Pour autant, il pointe du doigt les limites budgétaires du Conseil Général, surtout

dans un contexte de crise économique :

« On part du principe que surtout dans les périodes qui sont des

périodes de resserrement budgétaire comme celle-ci, les besoins sont

illimités et les ressources sont rares. »

[...] « Alors sur le mode de financement des actions, c'est un peu comme je

dis, on est parti du besoin objectif, et on a essayé de le recadrer à la mesure

des possibilités budgétaires quoi. On pourrait imaginer que y a toujours

dans cette affaire là un idéal, et puis après, il y a ce qui est souhaitable. Et

puis, au bout du compte, il y a ce qui est possible quoi. Donc bon, voilà... Et

ça, pour passer de l'un à l'autre, c'est le résultat d'une négociation avec le

partenaire avec qui on essaye de construire quelque chose quoi. »

De quels partenaires parle-t-il alors ? En fait, il faut rappeler ici qu' « En Avant

Toute ! » ne fait pas partie du Conseil Général. C'est une action plus ou moins indépendante (car financée en grande partie par le Conseil Général) et gérée par une association support : la Sauvegarde de l'Enfance (ADSEA 29). Pourquoi ce type d'action ne fait pas partie intégrante du Conseil Général ?
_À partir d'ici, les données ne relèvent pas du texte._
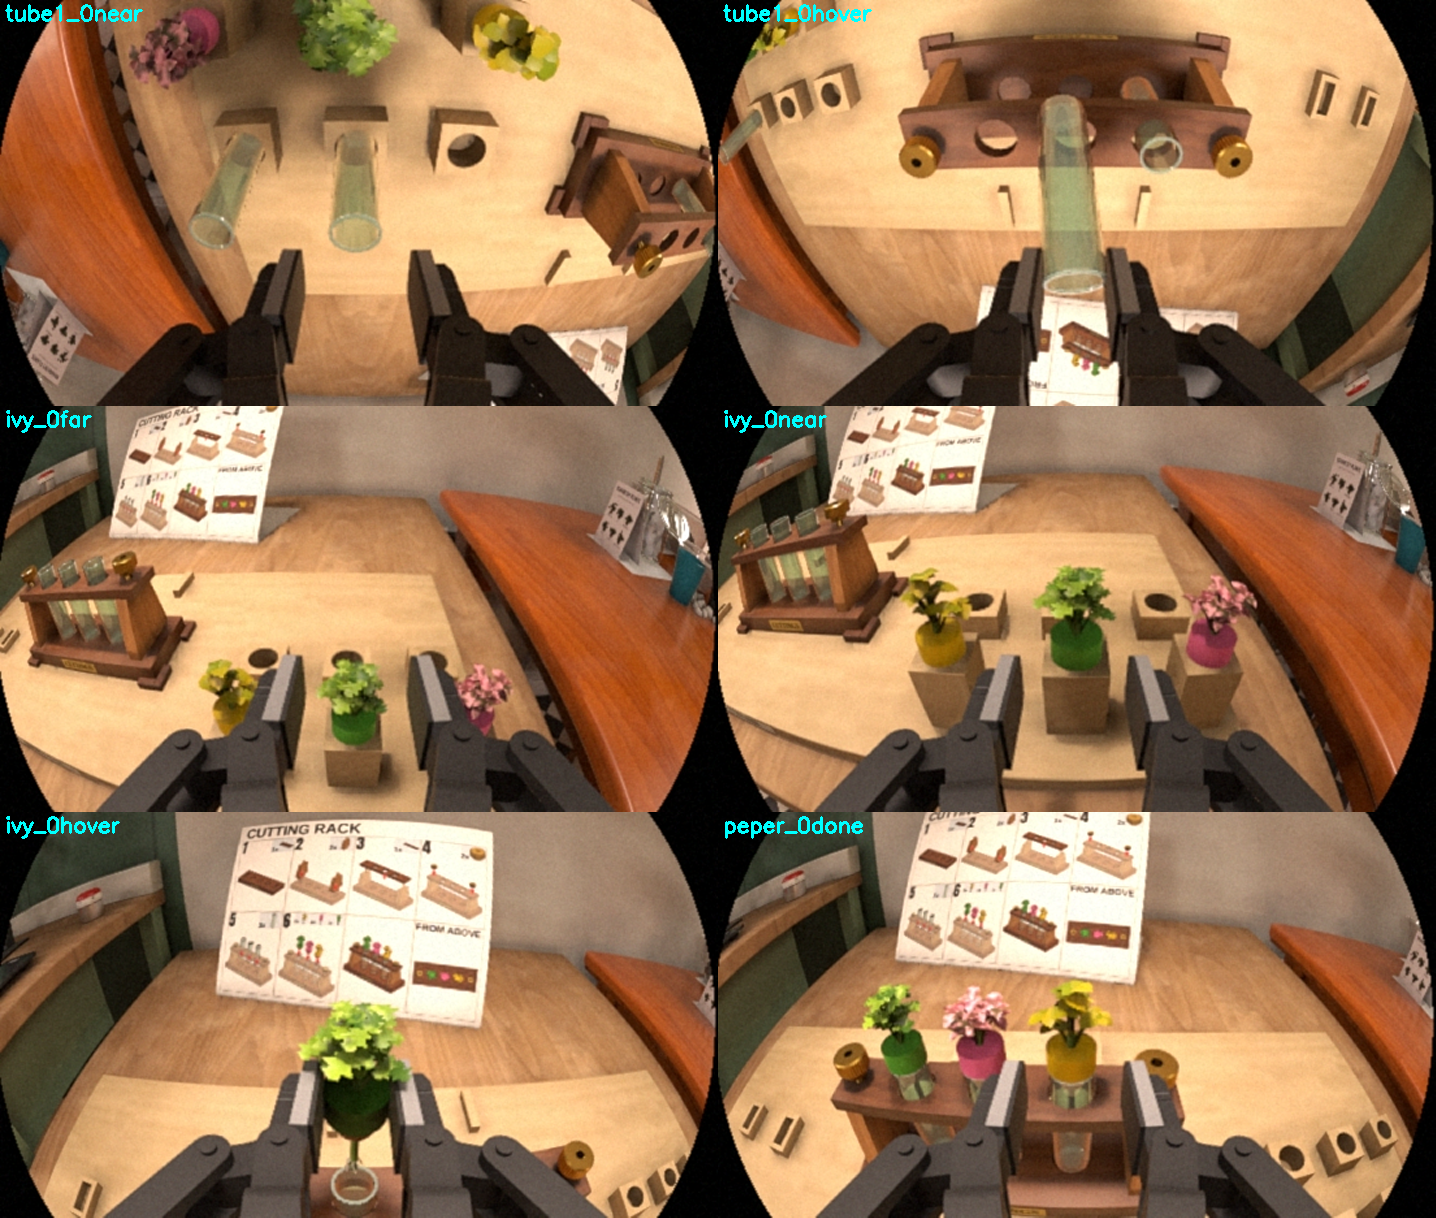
« [...] Parce que c'est un construit, c'est des construits historiques, sociaux et historiques quoi. A un moment donné, le Conseil Général n'a pas la capacité de porter lui-même toute la compétence et toute la capacité d'imagination qui va devoir être mise en oeuvre là. Et puis, il y a une association qui, elle, sent les choses, et elle se dit capable d'essayer un truc quoi... Bah on rentre à ce moment là dans une négociation réciproque, et puis on débouche sur ce que je disais tout à l'heure, ça veut dire que ça va se traduire en un chiffre de subventions, pour que l'expérience puisse fonctionner, on va voir ensemble ce que ça donne. Et puis si ça marche, bah on va pas casser ce qui marche, donc on continue de la même façon... Ça veut dire que la Sauvegarde porte l'affaire, les professionnels qui sont dedans la font tourner, et le Conseil Général cherche les moyens pour pouvoir l'alimenter quoi. »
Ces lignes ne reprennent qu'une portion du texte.